Esta é uma lista “fechada”, o que significa que qualquer proposta que não se encaixe em uma das categorias acima será automaticamente enquadrada no Art. 26.
Com o lançamento da plataforma Salic Comparar, tornou-se mais fácil identificar quais produtos culturais o Ministério da Cultura classifica como enquadrados no Art. 18. Na tela principal, basta acessar a opção “Domínio” e, em seguida, “Área / Segmento / Enquadramento”, selecionando a área desejada, como, por exemplo, “Artes Visuais”:
Ao analisar propostas que contemplem, simultaneamente, ações previstas nos Artigos 18 e 26, a comissão responsável pelo enquadramento no Ministério da Cultura definirá o dispositivo aplicável com base no produto principal preponderante, ou seja, aquele que representa o maior orçamento dentro do projeto.
A Instrução Normativa mais recente explicitou que o produto “mais caro” será tido como principal (Art. 20), o que, na prática, já era de conhecimento dos proponentes, mas ainda não estava suficientemente claro no texto legal. Além disso, as regras vigentes prevêem que:
- Em projetos cujo produto principal seja um “festival” ou “plano anual”, o segundo produto mais caro será utilizado como critério de enquadramento; e
- O enquadramento não é mais sugerido pelo proponente, sendo determinado automaticamente no momento do cadastramento da proposta no Salic.

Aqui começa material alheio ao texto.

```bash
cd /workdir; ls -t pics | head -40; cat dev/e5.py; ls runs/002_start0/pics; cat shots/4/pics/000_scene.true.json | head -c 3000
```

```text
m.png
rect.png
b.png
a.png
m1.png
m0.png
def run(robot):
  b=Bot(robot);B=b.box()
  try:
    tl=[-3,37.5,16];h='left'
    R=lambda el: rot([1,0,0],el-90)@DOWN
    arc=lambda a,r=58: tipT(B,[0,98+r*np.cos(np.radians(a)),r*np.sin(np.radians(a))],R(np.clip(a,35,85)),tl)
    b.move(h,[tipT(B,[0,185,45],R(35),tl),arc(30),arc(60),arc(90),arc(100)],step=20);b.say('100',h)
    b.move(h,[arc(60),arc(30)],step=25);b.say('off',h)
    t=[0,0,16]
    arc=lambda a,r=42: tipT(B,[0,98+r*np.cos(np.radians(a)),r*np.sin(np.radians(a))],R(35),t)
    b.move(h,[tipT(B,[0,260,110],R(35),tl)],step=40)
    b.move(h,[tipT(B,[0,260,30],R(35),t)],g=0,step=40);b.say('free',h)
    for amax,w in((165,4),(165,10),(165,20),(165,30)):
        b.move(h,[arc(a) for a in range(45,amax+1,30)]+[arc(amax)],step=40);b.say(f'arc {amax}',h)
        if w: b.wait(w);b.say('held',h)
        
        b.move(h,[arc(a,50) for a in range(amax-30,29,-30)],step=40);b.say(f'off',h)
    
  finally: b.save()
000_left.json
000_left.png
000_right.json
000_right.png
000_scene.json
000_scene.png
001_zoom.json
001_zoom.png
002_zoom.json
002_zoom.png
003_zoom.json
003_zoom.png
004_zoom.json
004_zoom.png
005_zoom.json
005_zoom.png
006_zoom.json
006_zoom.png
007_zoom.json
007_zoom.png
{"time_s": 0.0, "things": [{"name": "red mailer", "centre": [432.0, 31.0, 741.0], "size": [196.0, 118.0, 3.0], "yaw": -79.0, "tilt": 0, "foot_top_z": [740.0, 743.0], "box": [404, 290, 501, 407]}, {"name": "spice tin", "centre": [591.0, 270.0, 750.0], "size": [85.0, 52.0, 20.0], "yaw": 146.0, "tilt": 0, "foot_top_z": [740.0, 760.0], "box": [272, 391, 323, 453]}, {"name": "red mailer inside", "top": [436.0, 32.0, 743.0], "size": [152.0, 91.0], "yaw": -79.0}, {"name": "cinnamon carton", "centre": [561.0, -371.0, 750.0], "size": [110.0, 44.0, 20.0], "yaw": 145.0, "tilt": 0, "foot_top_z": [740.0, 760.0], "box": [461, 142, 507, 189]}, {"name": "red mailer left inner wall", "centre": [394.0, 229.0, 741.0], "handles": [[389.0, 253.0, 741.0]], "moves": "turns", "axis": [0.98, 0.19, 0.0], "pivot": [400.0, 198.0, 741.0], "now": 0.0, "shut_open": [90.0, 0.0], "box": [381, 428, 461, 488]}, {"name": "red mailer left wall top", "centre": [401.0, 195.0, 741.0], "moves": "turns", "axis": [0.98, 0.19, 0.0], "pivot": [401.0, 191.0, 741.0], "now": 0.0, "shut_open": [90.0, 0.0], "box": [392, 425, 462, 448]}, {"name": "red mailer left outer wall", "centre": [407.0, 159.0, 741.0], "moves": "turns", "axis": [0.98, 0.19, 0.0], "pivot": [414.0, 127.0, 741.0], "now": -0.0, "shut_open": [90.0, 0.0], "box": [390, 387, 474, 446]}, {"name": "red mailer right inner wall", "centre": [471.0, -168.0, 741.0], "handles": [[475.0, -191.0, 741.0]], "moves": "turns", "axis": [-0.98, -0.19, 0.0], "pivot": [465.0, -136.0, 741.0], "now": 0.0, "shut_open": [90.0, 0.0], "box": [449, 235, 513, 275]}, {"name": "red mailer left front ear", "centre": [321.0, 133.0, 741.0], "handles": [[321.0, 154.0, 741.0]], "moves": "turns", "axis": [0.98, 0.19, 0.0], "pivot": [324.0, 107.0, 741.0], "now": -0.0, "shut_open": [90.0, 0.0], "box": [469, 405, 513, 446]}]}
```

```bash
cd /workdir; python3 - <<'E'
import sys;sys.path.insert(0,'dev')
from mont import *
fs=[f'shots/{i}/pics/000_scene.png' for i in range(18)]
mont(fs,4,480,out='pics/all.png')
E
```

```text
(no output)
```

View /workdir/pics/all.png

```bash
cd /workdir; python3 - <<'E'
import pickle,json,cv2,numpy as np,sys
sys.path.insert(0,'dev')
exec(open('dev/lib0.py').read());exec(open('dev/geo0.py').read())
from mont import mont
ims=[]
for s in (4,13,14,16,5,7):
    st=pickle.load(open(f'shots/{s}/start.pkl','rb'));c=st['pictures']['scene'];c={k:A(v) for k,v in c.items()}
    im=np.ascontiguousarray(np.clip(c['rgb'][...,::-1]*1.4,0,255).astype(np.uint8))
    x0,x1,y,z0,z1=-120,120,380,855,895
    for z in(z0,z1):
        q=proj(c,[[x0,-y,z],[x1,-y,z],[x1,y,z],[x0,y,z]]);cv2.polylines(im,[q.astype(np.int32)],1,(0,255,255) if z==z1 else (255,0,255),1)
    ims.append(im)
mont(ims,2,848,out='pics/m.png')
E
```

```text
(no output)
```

Vejamos um exemplo prático: um projeto que combine a produção de um livro de valor artístico (enquadrável no Art. 18, alínea “b”) e o desenvolvimento de uma plataforma digital (não listada no Art. 18 e, portanto, sujeita ao Art. 26) só será classificado no Artigo 18 se a maior parte do orçamento proposto for destinada à produção do livro (custos de edição, impressão, distribuição etc.), e a plataforma digital for tratada como ação secundária. Caso contrário – se a plataforma absorver a maior parcela de recursos ou for o foco da proposta –, o projeto será enquadrado no Artigo 26, com o abatimento fiscal parcial correspondente.
O objetivo dessa regra é evitar distorções na aplicação dos incentivos, garantindo que o enquadramento e, consequentemente, o abatimento fiscal concedido, reflita a real natureza e prioridade do projeto.
Em caso de discordância quanto ao enquadramento, cabe ao proponente apresentar recurso fundamentado, dentro do prazo de 10 dias (Art. 50, § 3º), demonstrando ao MinC que as ações elegíveis ao Art. 18 são preponderantes na proposta. Para tanto, recomenda-se a elaboração de planilha orçamentária discriminada, contendo: (i) listagem completa de todas as rubricas diretamente vinculadas ao produto que faz jus ao Art. 18; (ii) respectivas justificativas técnicas; e (iii) somatório comprobatório de que tais custos representam mais de 50% do orçamento total. A experiência demonstra que recursos acompanhados de demonstrações financeiras exaustivas obtêm maior êxito junto à comissão avaliadora.